@diogène
Ce qui passionne les uns ne passionne pas les autres et on ne peut pas toujours proposer des activités qui « passionnent ». Une activité qui passionne, ça s’appelle un « divertissement » : la télé, les jeux vidéos, etc. Le rôle de l’école n’est pas de « passionner », d’épanouir, de rendre heureux (même si on peut y être heureux), mais de transmettre des connaissances. « Voici notre monde », dit Hannah Arendt dans La crise de l’éducation.
Si vous voulez le changer, il vous faut le connaître, sinon vous devrez le subir en laissant le soin à d’autres de penser à votre place. Comme l’a montré Antonio Gramsci, le fondateur du Parti communiste italien, l’idéologie de l’épanouissement est particulièrement pernicieux pour les enfants des classes populaires, et ça n’est pas un hasard si la bourgeoisie libérale en est particulièrement friande (y compris les ministres socialistes)... pour les enfants des autres.
Philippe Meirieu explique que les élèves ont besoin qu’on leur propose des « activités qui fassent sens », mais là encore, une activité peut avoir beaucoup de sens pour l’un (mettons la musique ou les maths) et aucun pour un autre.
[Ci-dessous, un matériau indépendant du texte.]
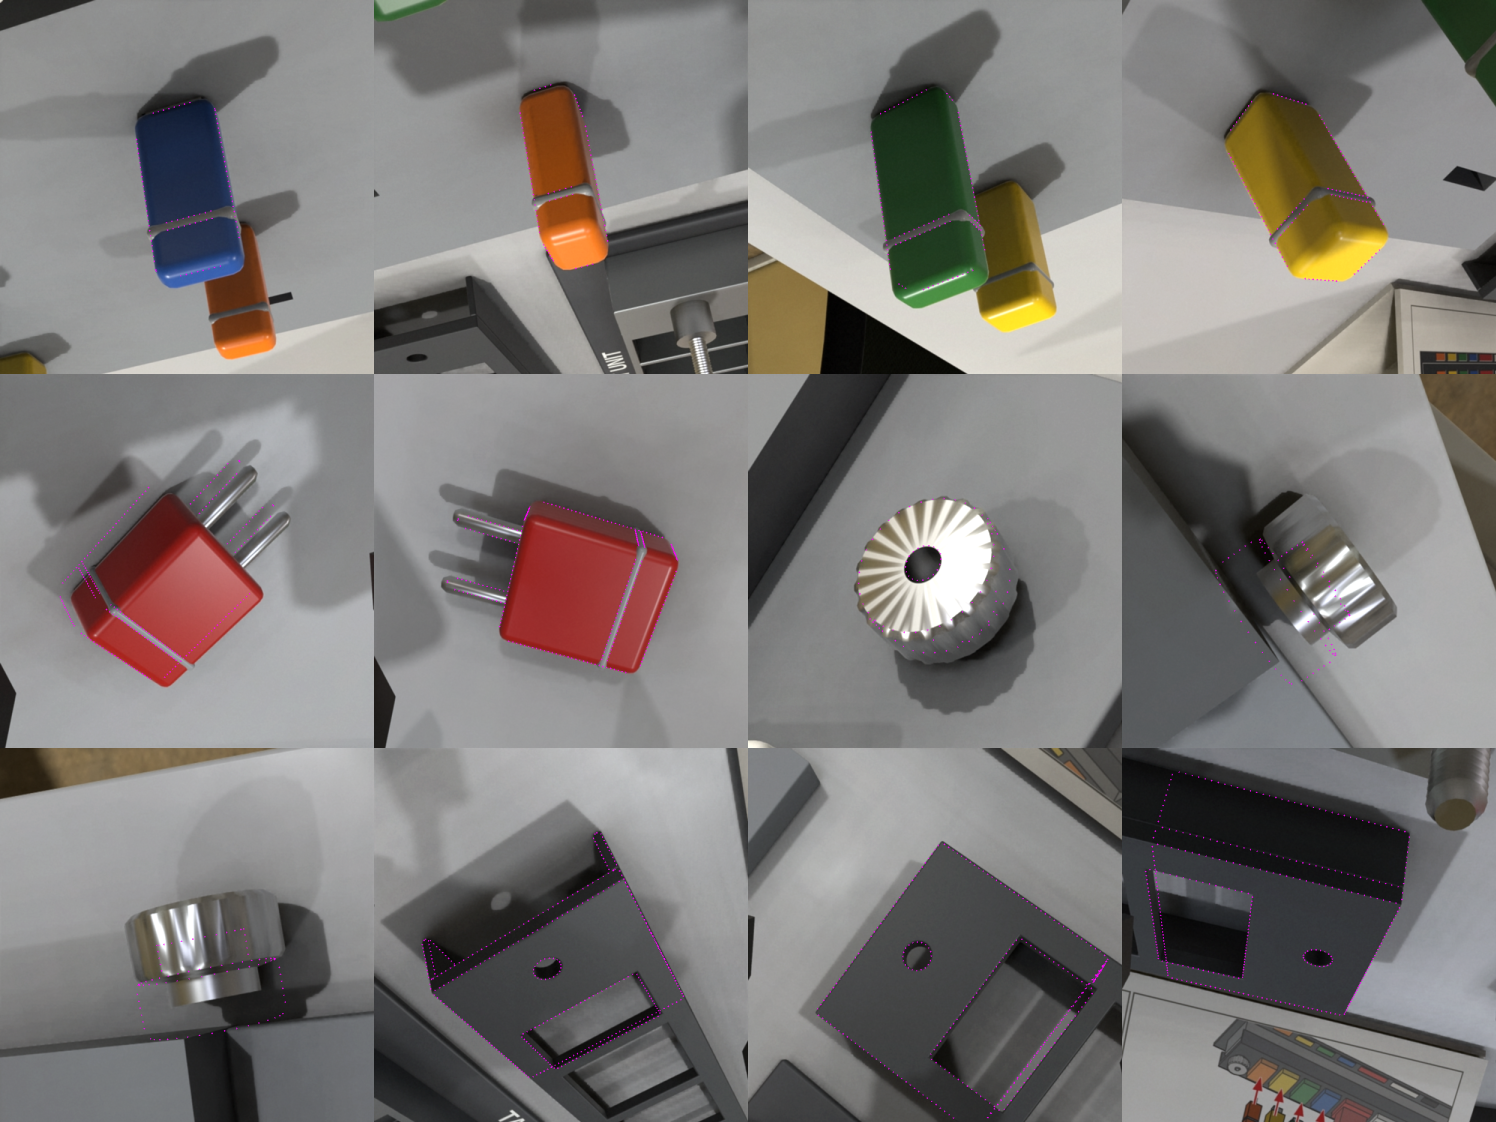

Meirieu qui a fait un peu de Philo devrait savoir qu’il n’y a pas de sens du sens. Il y a des savoirs de base : les quatre opérations, la table de multiplication, les conjugaisons, la règle d’accord du participe passé, etc. qui ne s’inventent pas et qui n’ont pas de sens au sens où l’entend Meirieu.
Le sens est une idée religieuse, pour les gens qui ont besoin de penser qu’il y a quelqu’un là-haut qui s’occupe d’eux dans les moindres détails. Ce qui est possible, car il y a une dimension morale, rationnelle, esthétique, théologique de la religion, mais il y a aussi du « numineux », comme dit Otto Rank, du tout-autre et de l’incompréhensible, qui n’a pas de sens, au sens où l’entend Meirieu et les chrétiens de Gauche.
Si les élèves n’ont pas les bases, ils n’arriveront à rien. Un point c’est tout, y compris pour les recherches sur Internet. Savez-vous que 30% arrivent en 6ème sans savoir lire et écrire correctement et que l’on est maintenant obligé de faire de la remédiation« (orthographe, vocabulaire, grammaire...) à l’université et dans les écoles de commerce (j’en fais moi-même en Français parce que les étudiants sont incapables de rédiger un rapport de stage, je ne dis même pas sans fautes d’orthographe, mais ayant un »sens« (au sens ordinaire et non métaphysico-meirieusien de ce terme) ?
J’entends par sens le fait par exemple de distinguer une cause d’une conséquence et de respecter le principe d’identité et c’est là qu’intervient la grammaire (cf Hegel : c’est dans les noms que nous pensons »)... que Le sympathique Célestin Freinet voulait réduire à trois pages dactylographiées.
J’ajoute que les étudiants en question sont très gentils (ça me change de ce que j’ai connu en collège) et furieux contre le système.